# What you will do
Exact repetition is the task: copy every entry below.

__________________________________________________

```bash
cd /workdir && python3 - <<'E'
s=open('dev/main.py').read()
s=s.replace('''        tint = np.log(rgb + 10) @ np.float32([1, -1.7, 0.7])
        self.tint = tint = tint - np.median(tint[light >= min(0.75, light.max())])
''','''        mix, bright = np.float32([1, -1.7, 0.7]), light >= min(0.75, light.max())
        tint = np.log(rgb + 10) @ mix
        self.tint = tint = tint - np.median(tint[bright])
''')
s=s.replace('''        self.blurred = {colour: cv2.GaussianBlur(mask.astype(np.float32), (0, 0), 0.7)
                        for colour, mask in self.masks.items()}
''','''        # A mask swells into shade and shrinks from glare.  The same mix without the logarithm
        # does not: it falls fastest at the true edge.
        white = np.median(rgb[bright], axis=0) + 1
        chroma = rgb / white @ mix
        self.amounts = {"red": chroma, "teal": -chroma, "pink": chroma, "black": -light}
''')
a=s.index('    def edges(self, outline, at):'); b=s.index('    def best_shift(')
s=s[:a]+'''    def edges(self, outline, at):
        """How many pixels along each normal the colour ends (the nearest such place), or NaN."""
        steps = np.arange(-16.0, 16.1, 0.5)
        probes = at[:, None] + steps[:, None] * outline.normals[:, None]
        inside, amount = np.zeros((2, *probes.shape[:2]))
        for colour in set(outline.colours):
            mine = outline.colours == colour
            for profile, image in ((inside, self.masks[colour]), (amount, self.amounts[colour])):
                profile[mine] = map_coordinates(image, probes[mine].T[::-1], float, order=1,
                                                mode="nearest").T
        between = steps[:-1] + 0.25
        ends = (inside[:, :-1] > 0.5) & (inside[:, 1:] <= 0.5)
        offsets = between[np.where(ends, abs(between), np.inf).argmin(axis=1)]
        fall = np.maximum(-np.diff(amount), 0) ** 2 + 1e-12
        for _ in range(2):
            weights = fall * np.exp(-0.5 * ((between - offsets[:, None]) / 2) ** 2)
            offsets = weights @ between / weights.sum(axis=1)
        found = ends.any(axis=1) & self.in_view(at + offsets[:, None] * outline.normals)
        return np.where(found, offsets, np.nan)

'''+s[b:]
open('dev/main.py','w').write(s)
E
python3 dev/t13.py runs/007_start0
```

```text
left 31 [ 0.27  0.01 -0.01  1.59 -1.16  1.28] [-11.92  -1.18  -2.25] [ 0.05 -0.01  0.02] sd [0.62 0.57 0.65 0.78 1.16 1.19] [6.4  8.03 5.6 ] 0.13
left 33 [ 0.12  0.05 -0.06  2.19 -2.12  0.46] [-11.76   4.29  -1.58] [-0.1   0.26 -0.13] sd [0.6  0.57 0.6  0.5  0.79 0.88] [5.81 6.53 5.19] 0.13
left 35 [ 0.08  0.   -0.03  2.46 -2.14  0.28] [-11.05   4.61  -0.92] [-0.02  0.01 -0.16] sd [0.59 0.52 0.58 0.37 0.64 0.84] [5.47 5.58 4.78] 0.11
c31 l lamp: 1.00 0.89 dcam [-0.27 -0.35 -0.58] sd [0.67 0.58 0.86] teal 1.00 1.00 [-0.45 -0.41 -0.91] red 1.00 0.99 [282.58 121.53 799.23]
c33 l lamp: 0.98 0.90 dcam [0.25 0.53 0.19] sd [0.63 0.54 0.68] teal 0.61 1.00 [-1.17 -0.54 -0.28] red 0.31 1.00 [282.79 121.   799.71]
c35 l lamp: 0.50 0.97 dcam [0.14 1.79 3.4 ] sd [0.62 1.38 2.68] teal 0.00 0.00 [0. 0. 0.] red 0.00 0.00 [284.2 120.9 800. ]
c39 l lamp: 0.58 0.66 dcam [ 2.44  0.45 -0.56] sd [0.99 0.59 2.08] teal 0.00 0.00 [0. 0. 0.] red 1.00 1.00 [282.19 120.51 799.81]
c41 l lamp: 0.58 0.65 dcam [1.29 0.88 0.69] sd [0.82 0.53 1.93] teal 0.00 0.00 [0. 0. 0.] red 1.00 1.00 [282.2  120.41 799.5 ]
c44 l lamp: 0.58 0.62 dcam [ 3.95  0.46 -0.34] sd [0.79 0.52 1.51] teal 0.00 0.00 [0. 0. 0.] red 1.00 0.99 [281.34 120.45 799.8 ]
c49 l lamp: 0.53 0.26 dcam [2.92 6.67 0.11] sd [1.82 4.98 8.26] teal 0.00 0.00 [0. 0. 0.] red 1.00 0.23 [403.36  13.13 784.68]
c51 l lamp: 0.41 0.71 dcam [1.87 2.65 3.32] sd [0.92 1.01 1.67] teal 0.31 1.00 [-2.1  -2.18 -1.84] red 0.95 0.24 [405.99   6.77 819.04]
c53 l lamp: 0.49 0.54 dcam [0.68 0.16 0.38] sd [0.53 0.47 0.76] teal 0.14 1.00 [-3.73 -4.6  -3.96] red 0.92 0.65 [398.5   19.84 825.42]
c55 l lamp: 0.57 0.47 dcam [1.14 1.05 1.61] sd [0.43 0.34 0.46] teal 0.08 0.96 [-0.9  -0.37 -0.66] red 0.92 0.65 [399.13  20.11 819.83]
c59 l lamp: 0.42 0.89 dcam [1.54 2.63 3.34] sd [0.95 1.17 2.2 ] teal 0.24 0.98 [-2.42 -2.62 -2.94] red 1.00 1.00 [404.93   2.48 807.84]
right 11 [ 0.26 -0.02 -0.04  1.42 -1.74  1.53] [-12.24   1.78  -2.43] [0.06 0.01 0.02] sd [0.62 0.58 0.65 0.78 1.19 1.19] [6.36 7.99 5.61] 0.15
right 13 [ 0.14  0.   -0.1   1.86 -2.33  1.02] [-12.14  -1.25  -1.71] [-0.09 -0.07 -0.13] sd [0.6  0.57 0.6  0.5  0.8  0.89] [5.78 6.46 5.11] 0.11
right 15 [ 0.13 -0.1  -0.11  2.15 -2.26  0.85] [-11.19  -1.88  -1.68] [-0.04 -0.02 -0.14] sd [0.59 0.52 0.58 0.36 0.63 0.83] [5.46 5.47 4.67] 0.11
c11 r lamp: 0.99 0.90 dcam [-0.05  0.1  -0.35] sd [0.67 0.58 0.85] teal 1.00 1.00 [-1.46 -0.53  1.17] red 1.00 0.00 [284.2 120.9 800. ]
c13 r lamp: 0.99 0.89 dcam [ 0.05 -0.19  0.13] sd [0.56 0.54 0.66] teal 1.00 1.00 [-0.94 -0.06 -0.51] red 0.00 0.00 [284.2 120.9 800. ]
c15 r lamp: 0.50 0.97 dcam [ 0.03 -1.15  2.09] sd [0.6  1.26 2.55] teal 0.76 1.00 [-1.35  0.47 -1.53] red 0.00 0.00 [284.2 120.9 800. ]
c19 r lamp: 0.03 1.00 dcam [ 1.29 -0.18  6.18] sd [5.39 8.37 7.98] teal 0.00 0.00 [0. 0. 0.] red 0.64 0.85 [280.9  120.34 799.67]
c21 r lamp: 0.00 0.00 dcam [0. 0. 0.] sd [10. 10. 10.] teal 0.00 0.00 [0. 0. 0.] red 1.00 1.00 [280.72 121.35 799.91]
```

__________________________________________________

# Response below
```bash
cd /workdir && python3 - <<'E'
s=open('dev/main.py').read()
s=s.replace('''        tint = np.log(rgb + 10) @ np.float32([1, -1.7, 0.7])
        self.tint = tint = tint - np.median(tint[light >= min(0.75, light.max())])
''','''        mix, bright = np.float32([1, -1.7, 0.7]), light >= min(0.75, light.max())
        tint = np.log(rgb + 10) @ mix
        self.tint = tint = tint - np.median(tint[bright])
''')
s=s.replace('''        self.blurred = {colour: cv2.GaussianBlur(mask.astype(np.float32), (0, 0), 0.7)
                        for colour, mask in self.masks.items()}
''','''        # A mask swells into shade and shrinks from glare.  The same mix without the logarithm
        # does not: it falls fastest at the true edge.
        white = np.median(rgb[bright], axis=0) + 1
        chroma = rgb / white @ mix
        self.amounts = {"red": chroma, "teal": -chroma, "pink": chroma, "black": -light}
''')
a=s.index('    def edges(self, outline, at):'); b=s.index('    def best_shift(')
s=s[:a]+'''    def edges(self, outline, at):
        """How many pixels along each normal the colour ends (the nearest such place), or NaN."""
        steps = np.arange(-16.0, 16.1, 0.5)
        probes = at[:, None] + steps[:, None] * outline.normals[:, None]
        inside, amount = np.zeros((2, *probes.shape[:2]))
        for colour in set(outline.colours):
            mine = outline.colours == colour
            for profile, image in ((inside, self.masks[colour]), (amount, self.amounts[colour])):
                profile[mine] = map_coordinates(image, probes[mine].T[::-1], float, order=1,
                                                mode="nearest").T
        between = steps[:-1] + 0.25
        ends = (inside[:, :-1] > 0.5) & (inside[:, 1:] <= 0.5)
        offsets = between[np.where(ends, abs(between), np.inf).argmin(axis=1)]
        fall = np.maximum(-np.diff(amount), 0) ** 2 + 1e-12
        for _ in range(2):
            weights = fall * np.exp(-0.5 * ((between - offsets[:, None]) / 2) ** 2)
            offsets = weights @ between / weights.sum(axis=1)
        found = ends.any(axis=1) & self.in_view(at + offsets[:, None] * outline.normals)
        return np.where(found, offsets, np.nan)

'''+s[b:]
open('dev/main.py','w').write(s)
E
python3 dev/t13.py runs/007_start0
```

```text
left 31 [ 0.27  0.01 -0.01  1.59 -1.16  1.28] [-11.92  -1.18  -2.25] [ 0.05 -0.01  0.02] sd [0.62 0.57 0.65 0.78 1.16 1.19] [6.4  8.03 5.6 ] 0.13
left 33 [ 0.12  0.05 -0.06  2.19 -2.12  0.46] [-11.76   4.29  -1.58] [-0.1   0.26 -0.13] sd [0.6  0.57 0.6  0.5  0.79 0.88] [5.81 6.53 5.19] 0.13
left 35 [ 0.08  0.   -0.03  2.46 -2.14  0.28] [-11.05   4.61  -0.92] [-0.02  0.01 -0.16] sd [0.59 0.52 0.58 0.37 0.64 0.84] [5.47 5.58 4.78] 0.11
c31 l lamp: 1.00 0.89 dcam [-0.27 -0.35 -0.58] sd [0.67 0.58 0.86] teal 1.00 1.00 [-0.45 -0.41 -0.91] red 1.00 0.99 [282.58 121.53 799.23]
c33 l lamp: 0.98 0.90 dcam [0.25 0.53 0.19] sd [0.63 0.54 0.68] teal 0.61 1.00 [-1.17 -0.54 -0.28] red 0.31 1.00 [282.79 121.   799.71]
c35 l lamp: 0.50 0.97 dcam [0.14 1.79 3.4 ] sd [0.62 1.38 2.68] teal 0.00 0.00 [0. 0. 0.] red 0.00 0.00 [284.2 120.9 800. ]
c39 l lamp: 0.58 0.66 dcam [ 2.44  0.45 -0.56] sd [0.99 0.59 2.08] teal 0.00 0.00 [0. 0. 0.] red 1.00 1.00 [282.19 120.51 799.81]
c41 l lamp: 0.58 0.65 dcam [1.29 0.88 0.69] sd [0.82 0.53 1.93] teal 0.00 0.00 [0. 0. 0.] red 1.00 1.00 [282.2  120.41 799.5 ]
c44 l lamp: 0.58 0.62 dcam [ 3.95  0.46 -0.34] sd [0.79 0.52 1.51] teal 0.00 0.00 [0. 0. 0.] red 1.00 0.99 [281.34 120.45 799.8 ]
c49 l lamp: 0.53 0.26 dcam [2.92 6.67 0.11] sd [1.82 4.98 8.26] teal 0.00 0.00 [0. 0. 0.] red 1.00 0.23 [403.36  13.13 784.68]
c51 l lamp: 0.41 0.71 dcam [1.87 2.65 3.32] sd [0.92 1.01 1.67] teal 0.31 1.00 [-2.1  -2.18 -1.84] red 0.95 0.24 [405.99   6.77 819.04]
c53 l lamp: 0.49 0.54 dcam [0.68 0.16 0.38] sd [0.53 0.47 0.76] teal 0.14 1.00 [-3.73 -4.6  -3.96] red 0.92 0.65 [398.5   19.84 825.42]
c55 l lamp: 0.57 0.47 dcam [1.14 1.05 1.61] sd [0.43 0.34 0.46] teal 0.08 0.96 [-0.9  -0.37 -0.66] red 0.92 0.65 [399.13  20.11 819.83]
c59 l lamp: 0.42 0.89 dcam [1.54 2.63 3.34] sd [0.95 1.17 2.2 ] teal 0.24 0.98 [-2.42 -2.62 -2.94] red 1.00 1.00 [404.93   2.48 807.84]
right 11 [ 0.26 -0.02 -0.04  1.42 -1.74  1.53] [-12.24   1.78  -2.43] [0.06 0.01 0.02] sd [0.62 0.58 0.65 0.78 1.19 1.19] [6.36 7.99 5.61] 0.15
right 13 [ 0.14  0.   -0.1   1.86 -2.33  1.02] [-12.14  -1.25  -1.71] [-0.09 -0.07 -0.13] sd [0.6  0.57 0.6  0.5  0.8  0.89] [5.78 6.46 5.11] 0.11
right 15 [ 0.13 -0.1  -0.11  2.15 -2.26  0.85] [-11.19  -1.88  -1.68] [-0.04 -0.02 -0.14] sd [0.59 0.52 0.58 0.36 0.63 0.83] [5.46 5.47 4.67] 0.11
c11 r lamp: 0.99 0.90 dcam [-0.05  0.1  -0.35] sd [0.67 0.58 0.85] teal 1.00 1.00 [-1.46 -0.53  1.17] red 1.00 0.00 [284.2 120.9 800. ]
c13 r lamp: 0.99 0.89 dcam [ 0.05 -0.19  0.13] sd [0.56 0.54 0.66] teal 1.00 1.00 [-0.94 -0.06 -0.51] red 0.00 0.00 [284.2 120.9 800. ]
c15 r lamp: 0.50 0.97 dcam [ 0.03 -1.15  2.09] sd [0.6  1.26 2.55] teal 0.76 1.00 [-1.35  0.47 -1.53] red 0.00 0.00 [284.2 120.9 800. ]
c19 r lamp: 0.03 1.00 dcam [ 1.29 -0.18  6.18] sd [5.39 8.37 7.98] teal 0.00 0.00 [0. 0. 0.] red 0.64 0.85 [280.9  120.34 799.67]
c21 r lamp: 0.00 0.00 dcam [0. 0. 0.] sd [10. 10. 10.] teal 0.00 0.00 [0. 0. 0.] red 1.00 1.00 [280.72 121.35 799.91]
```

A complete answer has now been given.